Pour une PME, les cas d’usage de PeerTube sont multiples et cohérents avec une stratégie de communication professionnelle. Une entreprise BTP peut publier des vidéos documentant ses réalisations passées — vues de chantiers terminés, témoignages de maîtres d’ouvrage satisfaits exprimés sous forme de déclarations formelles, présentations de techniques constructives innovantes. Un cabinet de conseil peut diffuser des webinaires publics sur des sujets comme la conformité OHADA, la gestion des risques ou la transition numérique. Une ONG peut publier ses rapports d’activité sous forme vidéo pour ses bailleurs de fonds.
La dimension fédérée de PeerTube mérite une explication. En déployant votre propre instance PeerTube, vous rejoignez un réseau de serveurs interconnectés via ActivityPub. Votre contenu reste sur votre serveur, sous votre contrôle, mais il peut être découvert et visionné par des utilisateurs d’autres instances du Fediverse. Cette architecture distribuée offre une résilience que les plateformes centralisées ne peuvent pas offrir : vos vidéos ne disparaissent pas si un algorithme de modération automatique les juge incorrectement, et vous n’êtes pas soumis aux dérives des politiques de contenu d’un acteur privé.
Sur le plan technique, PeerTube utilise WebTorrent pour la diffusion pair-à-pair des vidéos entre les navigateurs des spectateurs.

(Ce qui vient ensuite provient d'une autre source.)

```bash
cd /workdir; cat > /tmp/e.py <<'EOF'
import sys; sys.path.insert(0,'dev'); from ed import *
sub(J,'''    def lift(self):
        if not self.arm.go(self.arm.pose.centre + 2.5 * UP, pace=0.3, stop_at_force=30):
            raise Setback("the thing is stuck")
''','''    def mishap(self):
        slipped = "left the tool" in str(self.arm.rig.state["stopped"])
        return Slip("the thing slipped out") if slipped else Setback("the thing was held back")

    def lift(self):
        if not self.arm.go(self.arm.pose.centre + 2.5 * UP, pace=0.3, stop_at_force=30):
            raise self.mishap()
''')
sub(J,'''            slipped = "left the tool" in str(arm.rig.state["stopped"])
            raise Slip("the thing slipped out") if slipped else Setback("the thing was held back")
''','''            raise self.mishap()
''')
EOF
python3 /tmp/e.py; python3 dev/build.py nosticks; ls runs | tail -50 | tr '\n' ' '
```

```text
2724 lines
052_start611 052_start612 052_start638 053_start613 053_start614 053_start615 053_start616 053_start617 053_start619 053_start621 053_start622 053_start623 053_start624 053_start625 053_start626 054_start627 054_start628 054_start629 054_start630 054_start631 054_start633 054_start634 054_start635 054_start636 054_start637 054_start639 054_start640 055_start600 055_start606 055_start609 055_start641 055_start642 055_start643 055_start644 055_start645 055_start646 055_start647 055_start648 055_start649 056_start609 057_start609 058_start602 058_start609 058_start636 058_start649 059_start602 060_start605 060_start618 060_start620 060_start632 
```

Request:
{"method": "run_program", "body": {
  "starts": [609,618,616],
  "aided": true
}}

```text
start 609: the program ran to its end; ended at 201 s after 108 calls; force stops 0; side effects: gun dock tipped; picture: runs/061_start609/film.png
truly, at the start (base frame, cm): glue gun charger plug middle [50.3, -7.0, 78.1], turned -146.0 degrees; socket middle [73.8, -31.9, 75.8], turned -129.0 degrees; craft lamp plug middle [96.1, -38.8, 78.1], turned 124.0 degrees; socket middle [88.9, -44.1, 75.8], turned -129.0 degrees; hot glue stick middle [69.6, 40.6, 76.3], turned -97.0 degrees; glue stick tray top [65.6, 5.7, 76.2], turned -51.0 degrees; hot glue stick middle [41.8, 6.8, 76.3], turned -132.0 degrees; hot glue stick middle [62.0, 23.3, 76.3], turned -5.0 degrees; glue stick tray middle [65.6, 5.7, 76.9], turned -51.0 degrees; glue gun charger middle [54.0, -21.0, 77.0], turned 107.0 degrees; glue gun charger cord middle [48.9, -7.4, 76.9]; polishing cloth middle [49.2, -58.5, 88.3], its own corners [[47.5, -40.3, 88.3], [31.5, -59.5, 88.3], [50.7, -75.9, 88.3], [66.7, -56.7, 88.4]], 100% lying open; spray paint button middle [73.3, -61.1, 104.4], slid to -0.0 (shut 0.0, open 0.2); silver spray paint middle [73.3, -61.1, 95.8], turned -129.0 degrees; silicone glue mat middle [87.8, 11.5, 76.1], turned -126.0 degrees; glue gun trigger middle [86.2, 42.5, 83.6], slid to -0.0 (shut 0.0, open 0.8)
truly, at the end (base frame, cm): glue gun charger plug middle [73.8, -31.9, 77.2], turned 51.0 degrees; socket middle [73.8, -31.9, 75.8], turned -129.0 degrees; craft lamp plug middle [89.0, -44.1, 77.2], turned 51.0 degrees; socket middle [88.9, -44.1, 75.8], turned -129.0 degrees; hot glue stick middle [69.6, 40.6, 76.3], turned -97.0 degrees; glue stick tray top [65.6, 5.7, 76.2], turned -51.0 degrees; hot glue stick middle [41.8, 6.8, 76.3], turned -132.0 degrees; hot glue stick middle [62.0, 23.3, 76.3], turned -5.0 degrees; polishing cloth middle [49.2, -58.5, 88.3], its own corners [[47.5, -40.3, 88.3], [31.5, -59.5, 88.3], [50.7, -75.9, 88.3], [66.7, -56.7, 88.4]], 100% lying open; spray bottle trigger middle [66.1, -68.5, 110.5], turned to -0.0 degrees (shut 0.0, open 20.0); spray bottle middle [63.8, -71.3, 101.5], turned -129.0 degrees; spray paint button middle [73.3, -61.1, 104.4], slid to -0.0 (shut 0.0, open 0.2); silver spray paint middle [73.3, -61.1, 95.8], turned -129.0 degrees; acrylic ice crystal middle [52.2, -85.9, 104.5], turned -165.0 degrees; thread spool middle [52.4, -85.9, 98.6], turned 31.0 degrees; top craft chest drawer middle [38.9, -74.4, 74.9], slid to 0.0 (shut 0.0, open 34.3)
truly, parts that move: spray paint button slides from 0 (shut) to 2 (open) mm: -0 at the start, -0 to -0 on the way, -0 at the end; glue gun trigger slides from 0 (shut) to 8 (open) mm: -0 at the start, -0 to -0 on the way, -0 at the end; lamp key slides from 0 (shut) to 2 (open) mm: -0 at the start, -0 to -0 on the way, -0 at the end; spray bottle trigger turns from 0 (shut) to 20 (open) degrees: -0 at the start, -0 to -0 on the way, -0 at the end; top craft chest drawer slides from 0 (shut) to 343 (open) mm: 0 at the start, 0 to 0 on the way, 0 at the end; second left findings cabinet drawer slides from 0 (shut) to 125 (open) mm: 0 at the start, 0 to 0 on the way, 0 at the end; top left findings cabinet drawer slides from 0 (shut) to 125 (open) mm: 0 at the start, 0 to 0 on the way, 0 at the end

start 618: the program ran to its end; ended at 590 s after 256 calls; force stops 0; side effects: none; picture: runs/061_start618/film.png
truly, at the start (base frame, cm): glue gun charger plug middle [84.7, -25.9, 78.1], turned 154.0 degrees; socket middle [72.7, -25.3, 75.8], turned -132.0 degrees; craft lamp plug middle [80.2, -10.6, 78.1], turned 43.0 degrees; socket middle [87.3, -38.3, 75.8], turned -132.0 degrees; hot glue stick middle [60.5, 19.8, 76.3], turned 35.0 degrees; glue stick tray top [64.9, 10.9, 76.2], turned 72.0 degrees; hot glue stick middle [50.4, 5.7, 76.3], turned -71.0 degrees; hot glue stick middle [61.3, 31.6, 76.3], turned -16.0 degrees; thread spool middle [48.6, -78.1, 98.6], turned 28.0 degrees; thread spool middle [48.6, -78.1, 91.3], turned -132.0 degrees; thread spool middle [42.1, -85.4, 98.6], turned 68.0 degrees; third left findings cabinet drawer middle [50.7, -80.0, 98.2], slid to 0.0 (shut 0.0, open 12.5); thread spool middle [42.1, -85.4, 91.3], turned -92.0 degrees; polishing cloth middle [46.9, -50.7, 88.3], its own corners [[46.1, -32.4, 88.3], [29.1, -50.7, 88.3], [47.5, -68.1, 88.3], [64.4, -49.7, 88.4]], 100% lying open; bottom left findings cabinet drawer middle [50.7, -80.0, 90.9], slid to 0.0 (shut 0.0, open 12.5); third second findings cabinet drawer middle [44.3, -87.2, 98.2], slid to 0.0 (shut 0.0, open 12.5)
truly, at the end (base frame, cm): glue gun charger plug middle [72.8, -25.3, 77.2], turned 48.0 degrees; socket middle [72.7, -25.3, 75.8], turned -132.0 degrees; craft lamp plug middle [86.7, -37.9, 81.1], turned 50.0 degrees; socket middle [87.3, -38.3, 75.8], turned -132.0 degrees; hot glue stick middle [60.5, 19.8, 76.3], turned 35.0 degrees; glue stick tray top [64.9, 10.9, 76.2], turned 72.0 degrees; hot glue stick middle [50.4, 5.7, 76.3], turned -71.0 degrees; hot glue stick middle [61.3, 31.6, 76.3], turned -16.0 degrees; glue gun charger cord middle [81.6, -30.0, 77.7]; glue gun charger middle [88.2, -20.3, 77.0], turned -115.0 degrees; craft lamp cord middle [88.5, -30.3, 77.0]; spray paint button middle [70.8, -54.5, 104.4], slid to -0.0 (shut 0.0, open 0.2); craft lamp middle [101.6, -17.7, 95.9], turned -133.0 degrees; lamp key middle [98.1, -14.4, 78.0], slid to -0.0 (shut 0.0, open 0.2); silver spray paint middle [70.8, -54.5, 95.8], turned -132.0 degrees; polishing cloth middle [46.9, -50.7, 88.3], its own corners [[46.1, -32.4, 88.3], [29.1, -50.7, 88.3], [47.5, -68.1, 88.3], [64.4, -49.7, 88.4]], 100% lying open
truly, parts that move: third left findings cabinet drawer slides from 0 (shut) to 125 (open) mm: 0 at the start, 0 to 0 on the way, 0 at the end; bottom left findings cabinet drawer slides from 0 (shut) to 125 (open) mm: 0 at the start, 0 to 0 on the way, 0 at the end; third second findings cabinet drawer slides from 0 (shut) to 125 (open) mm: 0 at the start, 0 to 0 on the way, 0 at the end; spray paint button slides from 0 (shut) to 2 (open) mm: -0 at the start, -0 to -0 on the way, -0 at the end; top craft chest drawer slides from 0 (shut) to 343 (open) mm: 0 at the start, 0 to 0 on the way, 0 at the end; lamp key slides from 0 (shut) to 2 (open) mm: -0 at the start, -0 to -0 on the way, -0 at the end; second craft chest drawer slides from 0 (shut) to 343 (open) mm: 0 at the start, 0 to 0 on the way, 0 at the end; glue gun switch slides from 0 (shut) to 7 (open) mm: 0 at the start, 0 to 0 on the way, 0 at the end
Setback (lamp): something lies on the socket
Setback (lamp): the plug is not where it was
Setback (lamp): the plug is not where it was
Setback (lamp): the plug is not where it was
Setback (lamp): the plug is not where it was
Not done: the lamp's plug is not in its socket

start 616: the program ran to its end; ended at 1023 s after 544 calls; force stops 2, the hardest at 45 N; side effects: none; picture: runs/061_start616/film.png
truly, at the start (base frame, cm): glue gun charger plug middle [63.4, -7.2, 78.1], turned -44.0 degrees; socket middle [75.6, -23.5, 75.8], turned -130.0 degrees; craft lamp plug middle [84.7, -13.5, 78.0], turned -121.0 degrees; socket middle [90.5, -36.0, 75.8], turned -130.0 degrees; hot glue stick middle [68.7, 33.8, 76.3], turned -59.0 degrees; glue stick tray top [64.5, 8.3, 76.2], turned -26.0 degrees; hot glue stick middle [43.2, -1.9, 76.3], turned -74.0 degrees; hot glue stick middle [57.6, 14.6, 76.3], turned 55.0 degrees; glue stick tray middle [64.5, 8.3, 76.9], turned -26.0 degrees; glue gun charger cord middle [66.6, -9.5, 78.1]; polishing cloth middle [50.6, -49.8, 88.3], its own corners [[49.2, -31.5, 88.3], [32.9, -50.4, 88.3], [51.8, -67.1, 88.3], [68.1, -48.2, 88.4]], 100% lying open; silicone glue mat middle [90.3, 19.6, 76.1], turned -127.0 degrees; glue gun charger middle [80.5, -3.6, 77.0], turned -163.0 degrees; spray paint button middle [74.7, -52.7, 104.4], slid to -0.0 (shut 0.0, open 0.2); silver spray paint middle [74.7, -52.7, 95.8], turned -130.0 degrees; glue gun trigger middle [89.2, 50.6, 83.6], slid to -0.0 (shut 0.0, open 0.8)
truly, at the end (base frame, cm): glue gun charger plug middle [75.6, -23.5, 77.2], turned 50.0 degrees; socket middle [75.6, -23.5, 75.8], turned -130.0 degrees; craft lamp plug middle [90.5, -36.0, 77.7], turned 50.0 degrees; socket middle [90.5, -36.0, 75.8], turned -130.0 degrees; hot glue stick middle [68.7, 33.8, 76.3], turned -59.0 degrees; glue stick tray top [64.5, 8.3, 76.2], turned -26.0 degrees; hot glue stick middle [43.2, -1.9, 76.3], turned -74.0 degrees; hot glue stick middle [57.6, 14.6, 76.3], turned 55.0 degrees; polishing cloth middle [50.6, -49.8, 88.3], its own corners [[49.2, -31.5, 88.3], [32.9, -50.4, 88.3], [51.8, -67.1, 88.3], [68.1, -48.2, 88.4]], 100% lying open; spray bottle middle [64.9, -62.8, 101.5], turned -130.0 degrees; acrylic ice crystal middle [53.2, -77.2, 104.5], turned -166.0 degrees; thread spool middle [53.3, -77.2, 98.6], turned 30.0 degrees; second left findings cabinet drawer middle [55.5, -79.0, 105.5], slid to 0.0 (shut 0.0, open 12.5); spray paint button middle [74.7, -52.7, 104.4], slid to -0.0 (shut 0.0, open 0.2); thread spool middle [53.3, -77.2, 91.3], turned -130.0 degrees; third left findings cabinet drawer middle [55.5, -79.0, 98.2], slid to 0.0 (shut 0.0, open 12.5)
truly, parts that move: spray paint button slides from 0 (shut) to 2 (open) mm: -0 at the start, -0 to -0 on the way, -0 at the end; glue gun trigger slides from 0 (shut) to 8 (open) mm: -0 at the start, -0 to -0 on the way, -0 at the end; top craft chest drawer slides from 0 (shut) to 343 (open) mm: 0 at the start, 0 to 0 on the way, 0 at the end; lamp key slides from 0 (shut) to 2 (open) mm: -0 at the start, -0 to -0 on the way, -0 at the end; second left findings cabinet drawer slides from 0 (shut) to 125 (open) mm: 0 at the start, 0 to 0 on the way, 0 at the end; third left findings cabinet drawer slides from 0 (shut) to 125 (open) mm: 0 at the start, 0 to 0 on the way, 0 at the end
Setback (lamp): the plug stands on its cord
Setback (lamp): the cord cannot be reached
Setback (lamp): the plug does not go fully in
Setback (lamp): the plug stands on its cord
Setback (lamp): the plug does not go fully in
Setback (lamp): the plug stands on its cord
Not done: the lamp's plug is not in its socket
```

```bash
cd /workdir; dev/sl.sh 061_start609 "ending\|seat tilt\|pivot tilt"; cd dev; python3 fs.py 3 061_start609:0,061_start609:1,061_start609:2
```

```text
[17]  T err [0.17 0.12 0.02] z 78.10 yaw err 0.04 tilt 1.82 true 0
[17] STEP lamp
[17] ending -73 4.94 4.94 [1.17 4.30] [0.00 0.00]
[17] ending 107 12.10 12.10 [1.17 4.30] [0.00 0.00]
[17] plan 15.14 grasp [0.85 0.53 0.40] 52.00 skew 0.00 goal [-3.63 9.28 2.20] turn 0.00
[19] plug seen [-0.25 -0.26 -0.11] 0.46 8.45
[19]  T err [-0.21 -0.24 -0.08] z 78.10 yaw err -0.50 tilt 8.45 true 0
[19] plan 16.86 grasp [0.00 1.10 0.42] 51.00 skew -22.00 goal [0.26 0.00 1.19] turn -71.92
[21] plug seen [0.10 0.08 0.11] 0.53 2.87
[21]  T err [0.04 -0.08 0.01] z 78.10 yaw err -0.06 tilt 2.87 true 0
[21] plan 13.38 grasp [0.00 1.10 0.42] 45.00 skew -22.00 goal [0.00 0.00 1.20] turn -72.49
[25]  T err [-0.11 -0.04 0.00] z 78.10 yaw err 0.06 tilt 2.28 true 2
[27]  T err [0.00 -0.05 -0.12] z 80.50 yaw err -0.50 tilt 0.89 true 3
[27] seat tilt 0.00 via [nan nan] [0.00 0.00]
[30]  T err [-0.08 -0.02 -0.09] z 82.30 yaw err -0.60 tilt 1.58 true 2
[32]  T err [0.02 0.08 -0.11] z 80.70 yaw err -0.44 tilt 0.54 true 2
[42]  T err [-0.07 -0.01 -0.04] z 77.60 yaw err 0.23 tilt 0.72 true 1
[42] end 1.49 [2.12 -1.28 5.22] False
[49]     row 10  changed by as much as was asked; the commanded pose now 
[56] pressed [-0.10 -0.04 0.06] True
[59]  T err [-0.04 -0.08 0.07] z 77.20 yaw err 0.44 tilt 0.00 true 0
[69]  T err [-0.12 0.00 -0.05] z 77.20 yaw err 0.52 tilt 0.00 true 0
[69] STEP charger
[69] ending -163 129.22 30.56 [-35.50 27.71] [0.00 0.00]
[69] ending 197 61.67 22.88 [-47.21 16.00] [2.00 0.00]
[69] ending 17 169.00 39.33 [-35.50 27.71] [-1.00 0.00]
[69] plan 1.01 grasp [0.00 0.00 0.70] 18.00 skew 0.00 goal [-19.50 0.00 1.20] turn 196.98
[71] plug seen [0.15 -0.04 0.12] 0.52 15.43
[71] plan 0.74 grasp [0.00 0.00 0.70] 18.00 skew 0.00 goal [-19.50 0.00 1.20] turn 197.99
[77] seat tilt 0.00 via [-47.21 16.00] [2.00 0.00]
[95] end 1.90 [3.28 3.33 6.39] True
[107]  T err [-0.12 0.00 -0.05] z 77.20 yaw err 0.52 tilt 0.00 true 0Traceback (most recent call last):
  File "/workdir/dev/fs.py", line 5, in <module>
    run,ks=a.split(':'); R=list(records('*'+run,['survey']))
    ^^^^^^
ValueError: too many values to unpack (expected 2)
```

Concrètement, quand plusieurs personnes regardent simultanément la même vidéo sur votre instance, elles s’entraident pour distribuer les données, réduisant la charge sur votre serveur. C’est un avantage non négligeable pour une organisation dont l’infrastructure est limitée et qui doit diffuser un webinaire simultanément à 50 participants.
L’administration de PeerTube inclut des fonctionnalités robustes de modération, de gestion des quotas de téléversement par utilisateur, de définition de politiques de fédération (avec quelles autres instances vous acceptez d’échanger), et de paramétrage des capacités de transcodage. Ces fonctionnalités font de PeerTube un outil professionnel complet, et non un simple lecteur vidéo.
Immich — archives photos et documents terrain
Immich est une solution d’archivage photographique auto-hébergée disponible sur immich.app, publiée sous licence AGPL-3.0. Elle a connu une croissance exceptionnelle depuis 2023 et est aujourd’hui considérée comme la référence du self-hosting pour la gestion de photos, notamment grâce à son interface mobile soignée et ses capacités de reconnaissance et de classification automatique.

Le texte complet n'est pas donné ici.